City of Joburg and unions ‘do away’ with wildcat strikes

Samwu members are seen among trash dumped by a municipal truck in the Pretoria CBD during the third day of protests over wage increases, 31 July 2019, Pretoria. Picture: Jacques Nelles

Samwu members are seen among trash dumped by a municipal truck in the Pretoria CBD during the third day of protests over wage increases, 31 July 2019, Pretoria. Picture: Jacques Nelles

The historic agreement between the city and labour unions will remain in place irrespective of which party is in power.

The City of Johannesburg and labour unions representing municipal workers have entered into an agreement that seeks to do away with wildcat strikes. The agreement will also involve labour in the city’s budget planning process.

The South African Municipal Workers’ Union (Samwu) and the Independent Municipal and Allied Trade Union (Imatu) in the Johannesburg region signed the legally binding memorandum of understanding (MoU), said to be the first of its kind, with the city on Monday.

Regulated strike action

“We have the right to strike, we have not signed anything away,” said Imatu regional chairperson Keith Swanepoel.
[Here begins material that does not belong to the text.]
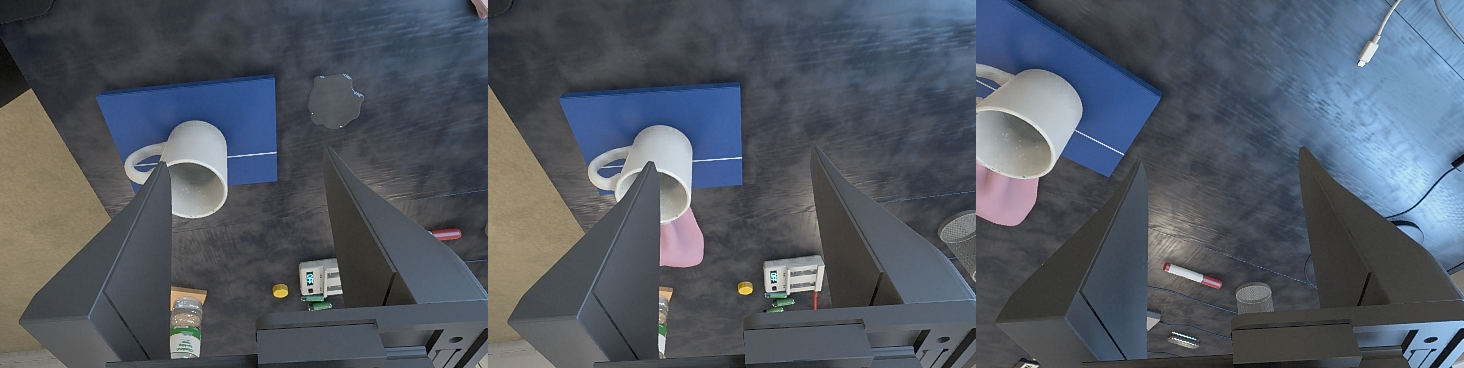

He explained that what the unions have signed clarifies the process that needs to be followed in the event that a labour dispute arises.

The MoU aims to maintain “stable” relations between the city and organised labour so as to not disrupt services to Johannesburg residents. The document states that “work stoppages, particularly those that disrupt service delivery, must be a method of last resort”.

“All parties must engage with one another in good faith, from a problem-solving perspective and with a view to minimise the scope for conflict,” the document states.

Johannesburg mayor Herman Mashaba told the media that since the new administration was elected to office the city has been fortunate enough not to have had any devastating protests, but that a framework is now in place to regulate the process long before any protest takes place.

Spontaneous strike action that hasn’t followed the relevant process will be halted.

The MoU also provides protection for municipal property and workers who are not protesting.

Union involvement in city budget for the first time 

Another key aspect of the agreement is the involvement of unions when the city’s annual budget is being drafted or adjusted. In the same vein, labour will also be consulted when the city develops its strategic plan and integrated development plan.

“I think in the past, when I took over the administration, the unions were never party to the planning,” said Mashaba. “I cannot see any organisation being private or public where you don’t involve people who must execute.”

Samwu regional chair Vuyani Singonzo said this will also enhance transparency between the unions and in turn “manage perceptions”.

While labour will assist in informing the budget in terms of operations, wage and salary issues will still be handled at the National Bargaining Council.

“We are a stakeholder and we need to know what is happening there [in the budget] … it will enhance our trust whenever we negotiate at the bargaining council,” said Singonzo.

Further, Singonzo said the MoU will not be read as a document that compromises the needs of the workers, as it commits to reskilling members and reinforces some of the governance structures that exist in employment relations.

He said unions were not always “strike happy”, explaining that protest action was a pain for labour because it meant “no work, no pay”.

“With this MoU we are going to benefit because it is going to make sure that whoever was supposed to take a decision in resolving any matter that arises, they should have resolved it. If it leads to a strike it must be investigated,” Singonzo said.

Legally binding

“In the event that any of the parties breach this MoU, the enforcement procedures require binding arbitration with powers to award costs or necessitate disciplinary action against any employee of the city,” said Mashaba.

The agreement cannot be amended or withdrawn without the consent of all three parties, meaning that irrespective of which party is governing the city, the MoU will remain in force. It will also remain in place regardless of which political party in power.

The agreement comes as Mashaba is facing headwinds regarding his time as mayor as a motion of no confidence against him looms.

He told the media that he does not know what will happen on Thursday when the motion is debated.

The DA mayor survived attempts to remove him in 2017, with the much-needed backing of the EFF. It remains to be seen whether he will escape the hammer now on the back of comments by the red berets who have vowed to not vote for either the DA or the ANC.